The architectural features of this church include cut-granite coping to gables on cut-granite gabled corbel kneelers including lichen-covered cut-granite coping, cut-granite gabled corbel kneelers, a cut-granite buttressed gabled bellcote, quatrefoil windows in the clerestories, trefoil-headed lancet windows in the side aisles, an elegant pointed-arch East Window in the chancel, hood mouldings, a pointed-arch entrance door at the west front and timber boarded double doors.
Inside, there is a timber panelled choir gallery at the west end on a half-octagonal plan, a tiled central aisle, timber pews, pointed-arch arcades on cut-granite drum pillars, a white marble stepped dais at the sanctuary and a white marble high altar below the stained-glass East Window.
The pointed-arch braced collared timber roof sits on cut-granite beaded corbels with pointed-arch wind braced rafters. There is a stencilled ceiling, carpeted stepped daises to the side altars, timber panelled confessional boxes in the side aisles, Gothic-style timber Stations of the Cross, and ‘cathedral glass’ windows.
The church has well maintained, with the elementary form and massing surviving intact, along with substantial quantities of the original fabric.
It was renovated after the liturgical reformed introduced after Vatican II, when the sanctuary was reordered and the High Altar modified.
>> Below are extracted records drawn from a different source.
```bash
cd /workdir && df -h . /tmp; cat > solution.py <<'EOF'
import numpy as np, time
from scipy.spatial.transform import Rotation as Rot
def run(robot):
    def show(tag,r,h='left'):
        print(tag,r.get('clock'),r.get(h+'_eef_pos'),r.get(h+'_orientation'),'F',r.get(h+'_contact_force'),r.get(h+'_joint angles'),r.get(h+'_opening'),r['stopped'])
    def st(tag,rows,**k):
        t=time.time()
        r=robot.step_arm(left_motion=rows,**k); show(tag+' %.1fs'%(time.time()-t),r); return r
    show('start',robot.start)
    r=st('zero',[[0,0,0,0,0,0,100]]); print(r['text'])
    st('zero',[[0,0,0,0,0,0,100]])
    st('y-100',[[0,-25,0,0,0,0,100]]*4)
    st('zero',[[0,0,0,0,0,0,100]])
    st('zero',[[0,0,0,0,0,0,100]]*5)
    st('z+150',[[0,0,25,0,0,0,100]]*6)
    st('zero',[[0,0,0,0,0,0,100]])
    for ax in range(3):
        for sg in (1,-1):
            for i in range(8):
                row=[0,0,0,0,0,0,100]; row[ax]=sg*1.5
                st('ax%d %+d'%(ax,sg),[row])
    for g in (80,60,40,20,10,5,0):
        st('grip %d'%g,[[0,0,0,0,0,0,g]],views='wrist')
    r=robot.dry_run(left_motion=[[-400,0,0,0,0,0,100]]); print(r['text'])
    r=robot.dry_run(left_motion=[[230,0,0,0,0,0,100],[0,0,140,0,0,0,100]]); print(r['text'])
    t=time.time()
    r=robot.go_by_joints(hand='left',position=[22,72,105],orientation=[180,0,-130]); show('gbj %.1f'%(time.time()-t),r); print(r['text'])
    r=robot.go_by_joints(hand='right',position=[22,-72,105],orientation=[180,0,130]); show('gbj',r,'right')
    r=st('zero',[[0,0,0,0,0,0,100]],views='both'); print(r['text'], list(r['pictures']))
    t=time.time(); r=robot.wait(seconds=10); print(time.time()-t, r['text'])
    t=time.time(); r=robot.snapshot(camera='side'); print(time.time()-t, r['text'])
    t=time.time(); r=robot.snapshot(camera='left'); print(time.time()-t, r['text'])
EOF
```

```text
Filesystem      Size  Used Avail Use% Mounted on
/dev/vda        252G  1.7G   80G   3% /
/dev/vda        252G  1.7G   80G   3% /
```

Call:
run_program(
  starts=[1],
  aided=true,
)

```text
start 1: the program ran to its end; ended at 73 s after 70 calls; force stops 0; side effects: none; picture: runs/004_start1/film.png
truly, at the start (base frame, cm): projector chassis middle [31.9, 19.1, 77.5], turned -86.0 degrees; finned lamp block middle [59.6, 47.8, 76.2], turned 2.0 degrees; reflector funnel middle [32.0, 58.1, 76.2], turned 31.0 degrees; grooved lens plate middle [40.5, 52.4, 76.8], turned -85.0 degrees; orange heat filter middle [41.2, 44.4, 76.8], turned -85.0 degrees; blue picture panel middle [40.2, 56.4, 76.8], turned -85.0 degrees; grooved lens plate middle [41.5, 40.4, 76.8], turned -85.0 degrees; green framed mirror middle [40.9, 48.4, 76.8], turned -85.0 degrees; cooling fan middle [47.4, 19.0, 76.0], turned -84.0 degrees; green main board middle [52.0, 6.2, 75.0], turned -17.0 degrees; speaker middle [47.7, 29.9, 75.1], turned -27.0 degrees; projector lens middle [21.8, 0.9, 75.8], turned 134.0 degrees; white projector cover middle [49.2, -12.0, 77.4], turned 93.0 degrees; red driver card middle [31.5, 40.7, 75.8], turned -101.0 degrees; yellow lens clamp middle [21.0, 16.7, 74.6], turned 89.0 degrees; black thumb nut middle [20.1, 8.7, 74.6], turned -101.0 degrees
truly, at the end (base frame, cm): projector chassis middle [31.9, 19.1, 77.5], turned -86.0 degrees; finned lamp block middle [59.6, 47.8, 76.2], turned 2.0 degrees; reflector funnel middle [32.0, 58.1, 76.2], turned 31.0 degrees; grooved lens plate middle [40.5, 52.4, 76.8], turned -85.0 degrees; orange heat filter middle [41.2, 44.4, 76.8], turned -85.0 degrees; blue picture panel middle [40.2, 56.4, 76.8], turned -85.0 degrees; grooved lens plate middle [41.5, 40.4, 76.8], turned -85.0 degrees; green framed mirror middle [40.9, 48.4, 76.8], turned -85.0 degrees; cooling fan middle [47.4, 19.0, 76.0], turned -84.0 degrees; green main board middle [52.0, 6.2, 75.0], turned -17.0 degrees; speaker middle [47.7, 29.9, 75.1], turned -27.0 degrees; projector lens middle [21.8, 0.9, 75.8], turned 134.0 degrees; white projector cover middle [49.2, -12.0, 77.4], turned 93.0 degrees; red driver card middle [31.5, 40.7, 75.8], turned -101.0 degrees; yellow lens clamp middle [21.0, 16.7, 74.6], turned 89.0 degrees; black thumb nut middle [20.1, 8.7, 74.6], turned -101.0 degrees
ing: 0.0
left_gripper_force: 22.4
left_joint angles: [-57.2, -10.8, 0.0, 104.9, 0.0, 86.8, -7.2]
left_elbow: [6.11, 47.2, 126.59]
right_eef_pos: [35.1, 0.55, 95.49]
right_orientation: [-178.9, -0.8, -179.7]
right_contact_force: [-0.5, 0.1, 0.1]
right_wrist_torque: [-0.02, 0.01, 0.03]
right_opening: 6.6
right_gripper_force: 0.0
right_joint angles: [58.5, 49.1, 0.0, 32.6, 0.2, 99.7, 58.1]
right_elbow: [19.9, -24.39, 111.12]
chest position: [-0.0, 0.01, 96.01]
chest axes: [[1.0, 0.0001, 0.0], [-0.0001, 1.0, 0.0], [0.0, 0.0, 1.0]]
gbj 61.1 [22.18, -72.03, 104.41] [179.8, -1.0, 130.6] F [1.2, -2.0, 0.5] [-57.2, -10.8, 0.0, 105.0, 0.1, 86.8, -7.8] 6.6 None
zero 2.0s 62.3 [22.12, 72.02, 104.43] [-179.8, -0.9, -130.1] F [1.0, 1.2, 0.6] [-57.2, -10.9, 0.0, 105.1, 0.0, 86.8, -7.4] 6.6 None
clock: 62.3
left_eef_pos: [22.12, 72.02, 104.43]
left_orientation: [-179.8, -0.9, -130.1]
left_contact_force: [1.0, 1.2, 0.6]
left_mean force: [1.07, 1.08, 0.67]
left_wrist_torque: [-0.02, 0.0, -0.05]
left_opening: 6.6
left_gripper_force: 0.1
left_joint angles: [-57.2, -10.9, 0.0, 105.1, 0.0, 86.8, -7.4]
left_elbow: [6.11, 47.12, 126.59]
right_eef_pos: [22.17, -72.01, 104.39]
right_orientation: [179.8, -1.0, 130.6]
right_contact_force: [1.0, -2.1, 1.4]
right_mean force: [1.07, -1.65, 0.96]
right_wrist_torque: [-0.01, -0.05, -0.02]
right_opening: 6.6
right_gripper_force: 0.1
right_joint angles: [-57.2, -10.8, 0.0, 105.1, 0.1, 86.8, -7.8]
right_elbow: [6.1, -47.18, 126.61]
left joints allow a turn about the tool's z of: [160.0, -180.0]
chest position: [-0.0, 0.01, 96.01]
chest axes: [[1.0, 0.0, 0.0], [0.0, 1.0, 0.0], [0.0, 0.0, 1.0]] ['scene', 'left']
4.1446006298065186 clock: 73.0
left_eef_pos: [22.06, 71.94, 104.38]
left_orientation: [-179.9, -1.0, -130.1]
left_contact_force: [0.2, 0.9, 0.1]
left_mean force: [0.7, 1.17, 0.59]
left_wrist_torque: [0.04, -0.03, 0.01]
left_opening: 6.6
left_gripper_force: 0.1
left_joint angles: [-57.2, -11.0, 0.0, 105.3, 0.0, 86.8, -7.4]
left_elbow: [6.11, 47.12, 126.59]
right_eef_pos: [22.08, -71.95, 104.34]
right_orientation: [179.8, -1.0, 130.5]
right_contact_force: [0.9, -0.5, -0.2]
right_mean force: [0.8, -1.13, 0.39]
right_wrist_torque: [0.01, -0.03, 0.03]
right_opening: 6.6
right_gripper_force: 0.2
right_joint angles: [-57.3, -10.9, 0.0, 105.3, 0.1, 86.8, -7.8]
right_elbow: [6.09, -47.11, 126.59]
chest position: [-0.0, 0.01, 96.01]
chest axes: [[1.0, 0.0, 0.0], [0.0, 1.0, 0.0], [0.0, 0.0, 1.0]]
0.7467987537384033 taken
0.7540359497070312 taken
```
But since then the church was tastefully restored in 1998 through the generosity of the late Miss Alice Cooney of Killoggan. It forms part of a neat self-contained group with the adjacent parochial house.
The nearby Church of Ireland parish church is now in ruins, has been deroofed and is little more than a shell. This three-bay, double-height single-cell Board of First Fruits church, was built in 1827-1828 a T-shaped plan with a single-bay, single-storey porch on the south side. The chancel had an elegant Gothic ‘Trinity Window.’
The church is attributed to John Semple (1801-1882) of Marlborough Street, Dublin. The tower was inscribed with the signature of Edward Lymbery of Fethard Castle and the date 1847.
Nearby too are the ivy-covered ruins of a Roman Catholic chapel built in 1794-1795 and closed in 1899 after All Saints’ Church opened. This chapel, which predated the 1798 Rising in Co Wexford, was built through the efforts of the Parish Priest, Father Anthony Broaders, who died in 1789. A monument to one of his successors, Father Edward O’Flaherty, says he built ‘three chapels, two presbyteries and two schoolhouses’ in Templetown before he died in 1835.